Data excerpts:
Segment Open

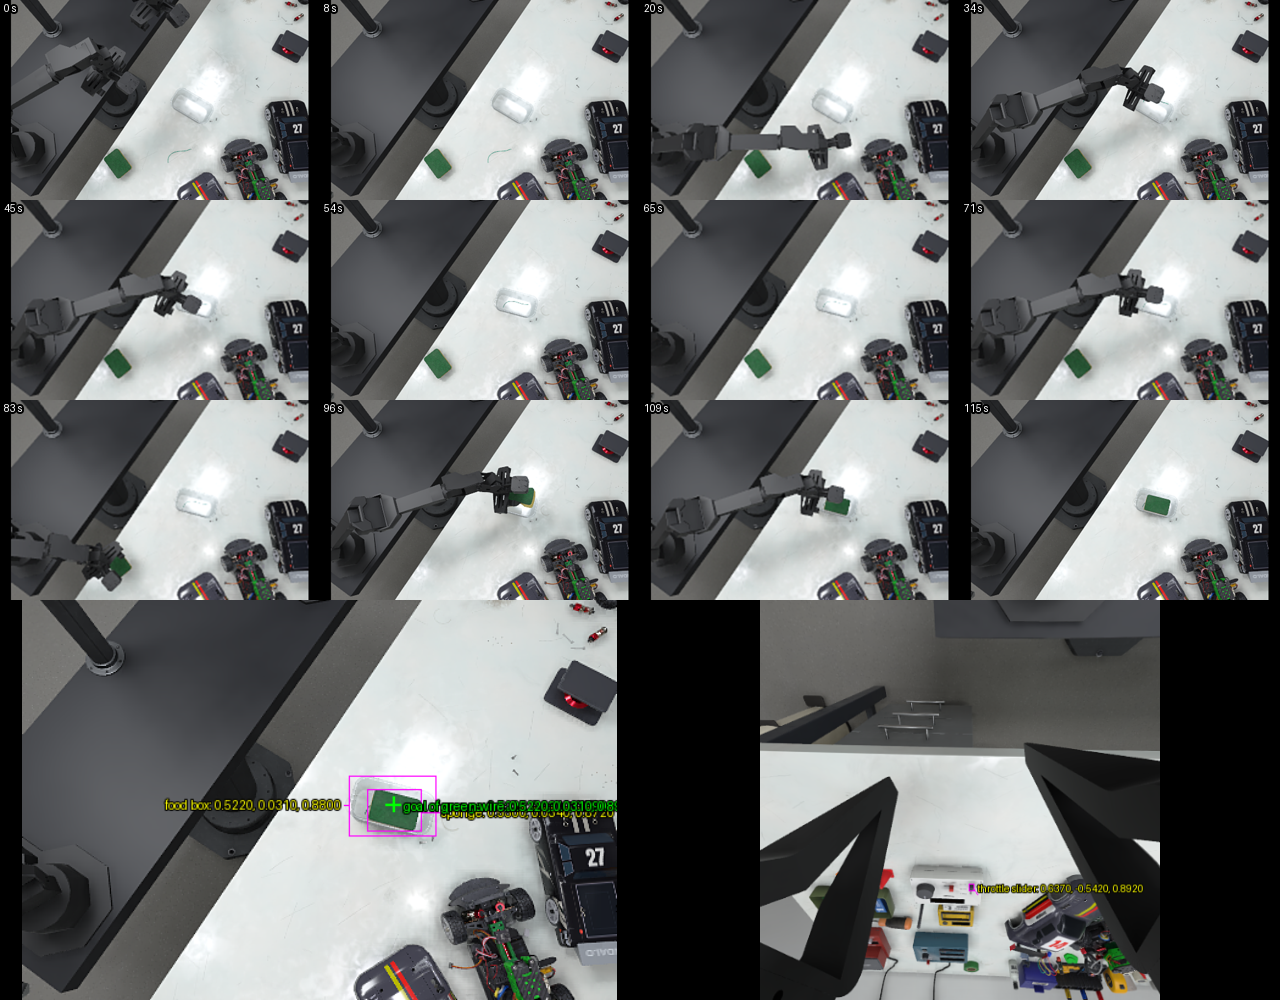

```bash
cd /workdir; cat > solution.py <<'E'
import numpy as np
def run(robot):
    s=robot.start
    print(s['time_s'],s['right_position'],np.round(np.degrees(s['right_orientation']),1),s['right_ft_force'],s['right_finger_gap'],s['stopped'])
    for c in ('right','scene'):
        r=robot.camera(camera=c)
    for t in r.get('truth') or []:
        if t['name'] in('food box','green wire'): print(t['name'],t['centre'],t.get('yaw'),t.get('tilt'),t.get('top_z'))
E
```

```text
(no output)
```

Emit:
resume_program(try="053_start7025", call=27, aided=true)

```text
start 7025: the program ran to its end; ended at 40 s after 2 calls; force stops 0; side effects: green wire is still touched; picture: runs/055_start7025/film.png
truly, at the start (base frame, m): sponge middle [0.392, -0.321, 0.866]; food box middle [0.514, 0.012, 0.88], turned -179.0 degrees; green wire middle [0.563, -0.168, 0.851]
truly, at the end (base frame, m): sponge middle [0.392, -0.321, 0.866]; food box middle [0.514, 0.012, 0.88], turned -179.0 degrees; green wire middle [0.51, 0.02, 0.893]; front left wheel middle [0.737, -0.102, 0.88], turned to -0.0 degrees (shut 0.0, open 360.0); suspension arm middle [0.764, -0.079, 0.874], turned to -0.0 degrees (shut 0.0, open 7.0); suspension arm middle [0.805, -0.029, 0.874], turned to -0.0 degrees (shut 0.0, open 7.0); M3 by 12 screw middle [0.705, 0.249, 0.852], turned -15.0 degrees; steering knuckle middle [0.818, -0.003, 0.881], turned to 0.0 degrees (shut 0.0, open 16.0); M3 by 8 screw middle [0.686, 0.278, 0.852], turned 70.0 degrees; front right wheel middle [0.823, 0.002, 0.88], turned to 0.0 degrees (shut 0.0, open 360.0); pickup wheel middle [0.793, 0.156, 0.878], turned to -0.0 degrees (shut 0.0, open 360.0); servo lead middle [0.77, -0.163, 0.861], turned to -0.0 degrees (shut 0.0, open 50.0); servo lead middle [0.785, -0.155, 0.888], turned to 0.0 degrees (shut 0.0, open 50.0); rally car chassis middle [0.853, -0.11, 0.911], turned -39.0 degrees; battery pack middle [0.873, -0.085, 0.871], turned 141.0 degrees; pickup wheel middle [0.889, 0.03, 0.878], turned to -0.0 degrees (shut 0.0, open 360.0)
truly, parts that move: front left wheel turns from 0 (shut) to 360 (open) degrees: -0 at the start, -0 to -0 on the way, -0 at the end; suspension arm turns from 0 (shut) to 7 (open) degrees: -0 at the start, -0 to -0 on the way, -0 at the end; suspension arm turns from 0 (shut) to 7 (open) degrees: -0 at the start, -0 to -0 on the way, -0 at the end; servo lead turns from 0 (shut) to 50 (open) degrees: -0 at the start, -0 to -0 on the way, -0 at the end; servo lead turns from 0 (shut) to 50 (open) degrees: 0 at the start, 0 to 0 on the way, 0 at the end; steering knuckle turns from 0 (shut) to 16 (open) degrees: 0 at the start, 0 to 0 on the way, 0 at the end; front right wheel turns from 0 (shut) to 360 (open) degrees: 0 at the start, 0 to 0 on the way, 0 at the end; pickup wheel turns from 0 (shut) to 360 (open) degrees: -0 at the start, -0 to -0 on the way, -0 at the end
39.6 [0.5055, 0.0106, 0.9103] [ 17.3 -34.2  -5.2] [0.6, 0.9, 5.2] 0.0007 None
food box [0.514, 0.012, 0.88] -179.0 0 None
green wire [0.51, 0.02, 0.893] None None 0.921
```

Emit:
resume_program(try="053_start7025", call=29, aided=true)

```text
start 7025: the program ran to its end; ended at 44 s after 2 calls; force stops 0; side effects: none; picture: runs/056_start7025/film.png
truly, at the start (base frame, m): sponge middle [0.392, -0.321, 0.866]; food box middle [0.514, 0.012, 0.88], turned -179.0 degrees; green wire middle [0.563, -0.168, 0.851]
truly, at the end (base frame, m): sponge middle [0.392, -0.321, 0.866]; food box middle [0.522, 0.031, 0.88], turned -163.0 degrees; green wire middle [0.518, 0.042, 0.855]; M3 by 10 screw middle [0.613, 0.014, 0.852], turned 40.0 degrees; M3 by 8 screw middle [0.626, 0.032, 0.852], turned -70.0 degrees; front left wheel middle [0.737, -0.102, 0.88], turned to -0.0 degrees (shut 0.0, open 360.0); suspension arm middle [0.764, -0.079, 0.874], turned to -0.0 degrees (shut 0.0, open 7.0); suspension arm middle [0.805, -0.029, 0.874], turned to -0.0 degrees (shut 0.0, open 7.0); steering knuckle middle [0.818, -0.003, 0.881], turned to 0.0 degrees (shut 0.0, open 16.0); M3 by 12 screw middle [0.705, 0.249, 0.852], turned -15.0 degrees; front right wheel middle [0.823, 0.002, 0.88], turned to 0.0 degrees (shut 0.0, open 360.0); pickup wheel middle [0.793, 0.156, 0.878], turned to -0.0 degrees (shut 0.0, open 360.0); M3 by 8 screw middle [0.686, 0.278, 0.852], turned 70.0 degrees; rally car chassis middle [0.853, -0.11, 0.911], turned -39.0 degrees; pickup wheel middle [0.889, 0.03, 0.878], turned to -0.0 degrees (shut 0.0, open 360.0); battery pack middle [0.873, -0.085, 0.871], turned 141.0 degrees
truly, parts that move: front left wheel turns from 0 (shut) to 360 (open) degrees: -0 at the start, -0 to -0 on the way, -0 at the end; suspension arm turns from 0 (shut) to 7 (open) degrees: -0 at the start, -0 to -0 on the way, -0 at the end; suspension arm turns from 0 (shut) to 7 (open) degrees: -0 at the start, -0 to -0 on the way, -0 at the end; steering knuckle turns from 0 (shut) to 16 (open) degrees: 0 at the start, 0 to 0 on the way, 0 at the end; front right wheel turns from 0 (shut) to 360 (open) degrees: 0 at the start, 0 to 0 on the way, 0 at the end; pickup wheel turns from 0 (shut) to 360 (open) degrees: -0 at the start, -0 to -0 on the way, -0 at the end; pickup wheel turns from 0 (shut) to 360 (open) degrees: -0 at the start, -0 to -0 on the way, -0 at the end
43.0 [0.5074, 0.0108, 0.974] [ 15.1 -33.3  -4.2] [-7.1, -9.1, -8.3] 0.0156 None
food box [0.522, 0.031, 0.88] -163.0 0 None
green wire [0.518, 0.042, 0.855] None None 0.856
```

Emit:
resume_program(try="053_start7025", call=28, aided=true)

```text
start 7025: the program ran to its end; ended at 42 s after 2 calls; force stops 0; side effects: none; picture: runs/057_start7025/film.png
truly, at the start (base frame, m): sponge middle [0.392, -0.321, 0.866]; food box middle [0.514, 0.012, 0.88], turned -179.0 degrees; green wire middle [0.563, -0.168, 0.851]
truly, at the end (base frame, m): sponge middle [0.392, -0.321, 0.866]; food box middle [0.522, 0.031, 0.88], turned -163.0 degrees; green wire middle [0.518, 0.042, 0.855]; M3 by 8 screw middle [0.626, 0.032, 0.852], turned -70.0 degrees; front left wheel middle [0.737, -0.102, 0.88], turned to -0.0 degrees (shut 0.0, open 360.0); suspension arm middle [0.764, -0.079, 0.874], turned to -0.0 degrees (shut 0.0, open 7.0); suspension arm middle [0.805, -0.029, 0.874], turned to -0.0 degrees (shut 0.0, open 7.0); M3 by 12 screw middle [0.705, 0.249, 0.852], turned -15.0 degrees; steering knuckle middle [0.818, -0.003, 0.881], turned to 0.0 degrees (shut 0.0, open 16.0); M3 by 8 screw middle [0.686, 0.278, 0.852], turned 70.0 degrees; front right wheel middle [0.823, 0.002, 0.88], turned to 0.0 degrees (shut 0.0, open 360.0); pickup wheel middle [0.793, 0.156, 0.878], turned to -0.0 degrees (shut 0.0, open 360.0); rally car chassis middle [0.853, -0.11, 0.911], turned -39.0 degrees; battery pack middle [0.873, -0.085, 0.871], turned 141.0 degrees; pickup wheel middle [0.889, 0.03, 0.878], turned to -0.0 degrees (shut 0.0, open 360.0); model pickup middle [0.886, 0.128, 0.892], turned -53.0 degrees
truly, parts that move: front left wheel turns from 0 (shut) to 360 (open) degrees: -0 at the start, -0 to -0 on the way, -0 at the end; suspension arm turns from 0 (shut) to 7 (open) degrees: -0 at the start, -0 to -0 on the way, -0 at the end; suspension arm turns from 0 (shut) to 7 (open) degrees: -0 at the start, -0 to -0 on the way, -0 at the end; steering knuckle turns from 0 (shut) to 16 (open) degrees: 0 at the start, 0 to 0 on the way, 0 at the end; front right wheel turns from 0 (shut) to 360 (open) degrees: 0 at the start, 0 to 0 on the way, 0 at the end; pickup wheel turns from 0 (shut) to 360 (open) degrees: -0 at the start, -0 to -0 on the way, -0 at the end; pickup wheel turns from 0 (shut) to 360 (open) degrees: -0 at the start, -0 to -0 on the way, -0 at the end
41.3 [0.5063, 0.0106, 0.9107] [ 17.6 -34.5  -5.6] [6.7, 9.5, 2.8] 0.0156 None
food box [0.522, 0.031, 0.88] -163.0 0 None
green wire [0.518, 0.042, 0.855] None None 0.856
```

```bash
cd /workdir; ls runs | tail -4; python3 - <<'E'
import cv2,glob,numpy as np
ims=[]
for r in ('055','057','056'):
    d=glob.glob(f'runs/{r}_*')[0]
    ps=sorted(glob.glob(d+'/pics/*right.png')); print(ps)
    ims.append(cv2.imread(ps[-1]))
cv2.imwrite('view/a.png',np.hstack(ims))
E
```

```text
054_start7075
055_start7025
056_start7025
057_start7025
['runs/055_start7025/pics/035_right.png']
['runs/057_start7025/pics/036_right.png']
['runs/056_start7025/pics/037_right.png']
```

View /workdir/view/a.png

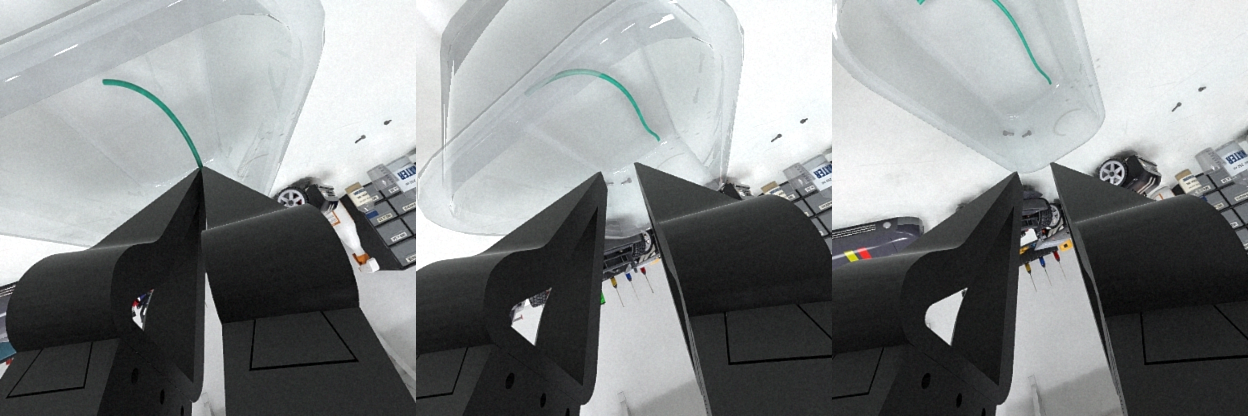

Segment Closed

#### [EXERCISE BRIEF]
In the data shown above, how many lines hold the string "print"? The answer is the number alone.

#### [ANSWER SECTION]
3